Se ha escrito mucho sobre el modo en que el film se aparta del lenguaje clásico, pero quizá deba agregarse que esa ruptura no tiene ninguna importancia en sí misma sino sólo en función del tono del relato que la justifica. En los films de Favio el punto de partida nunca es la voluntad de ruptura, no hay ningún a priori teórico, ningún sistema programático para experimentar con la forma, ni se trata de producir un distanciamiento con el espectador mediante la evidencia de los artificios del lenguaje. Por el contrario, Favio se vale desprejuiciadamente de cualquier elemento o recurso formal que considere adecuado para involucrar emocionalmente al público en un efecto preciso que es siempre de orden narrativo. Cuando Favio decide hacer un plano general que abarca completo el bailongo “La Cienaguita”, no lo hace para evidenciar virtuosismo técnico sino para mostrar al Aniceto en relación con los otros parroquianos y la expectativa amorosa que lo hace quedarse de pie, sosteniendo durante todo el plano la mirada de Lucía que está sentada en diagonal, al otro lado de la pista de baile. Si luego corta a un primer plano del rostro del Aniceto, evitando el plano medio, no es para hacerse el moderno sino porque ese rostro expectante es la continuación narrativa emocionalmente lógica de aquél cuerpo visto en el plano general. En ese contexto, un plano medio reflejaría un compromiso emocional menor, cuando lo que se quiere comunicar es que el Aniceto está dominado por un metejón infernal.

En tanto poeta, es evidente que para Favio ese metejón, aunque se trate de un estado espiritual de su protagonista, importa tanto o más que cualquiera de sus peripecias exteriores y por lo tanto debe narrárselo con igual o mayor intensidad. Las acciones no son tan importantes en este film como sus consecuencias anímicas. Al comienzo, el Aniceto es herido en una pelea, va a la cárcel y algo después es indultado, pero esos hechos son secundarios en relación al dolor de la Francisca, al vínculo amoroso que los mantiene unidos aunque estén separados y a la expectativa de la libertad que finalmente deviene reencuentro. Todo se sucede vertiginosamente: la pelea está sintetizada en un principio de discusión que no se oye, una puñalada y el rostro sufriente del Aniceto; la cárcel es un largo muro; el reencuentro es una toma en picado desde cierta altura que los ve abrazarse. En off los protagonistas leen breves fragmentos de presuntas cartas que proporcionan la información indispensable. La interioridad aparece ratificada en un uso ejemplar de la elipsis narrativa, que vuelve impreciso el transcurrir del tiempo, expresa ciertas situaciones por contraste (como las respectivas soledades de la Francisca y el Aniceto una vez que éste inicia su relación con Lucía) y es el único recurso formal que Favio utiliza a lo largo de todo el film.

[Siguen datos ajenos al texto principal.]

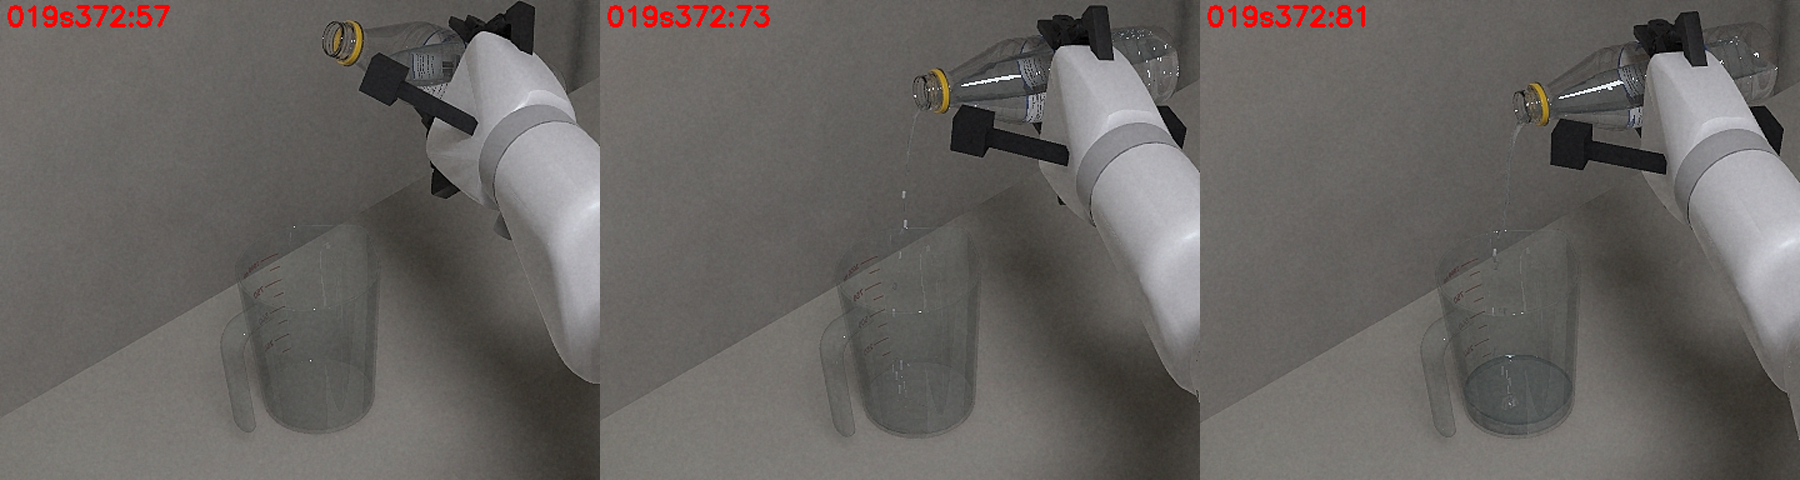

 Suele decirse que Este es el romance... es un film moroso, de largos planos mayormente fijos, pero eso tampoco es exacto. Por el contrario, la cámara se mueve casi constantemente, en general para realizar travellings de virtuosa precisión y toda la zona inicial del film se desarrolla con un marcado dinamismo. Como corresponde al relato, el largo plano fijo comienza a imponerse recién cuando Aniceto se queda progresivamente solo, tras perder primero a la Francisca, enseguida a Lucía y finalmente al Blanquito, el gallo de riña que es casi su confidente. Los tres son inalcanzables, como queda ratificado en la última escena, cuya fatalidad trágica ha sido anunciada desde el comienzo de la tristeza, desde que el Aniceto quiso más de lo que pudo.

(1) Sin renunciamientos: El cine según Leonardo Favio; Ed. Corregidor, Buenos Aires, 2008.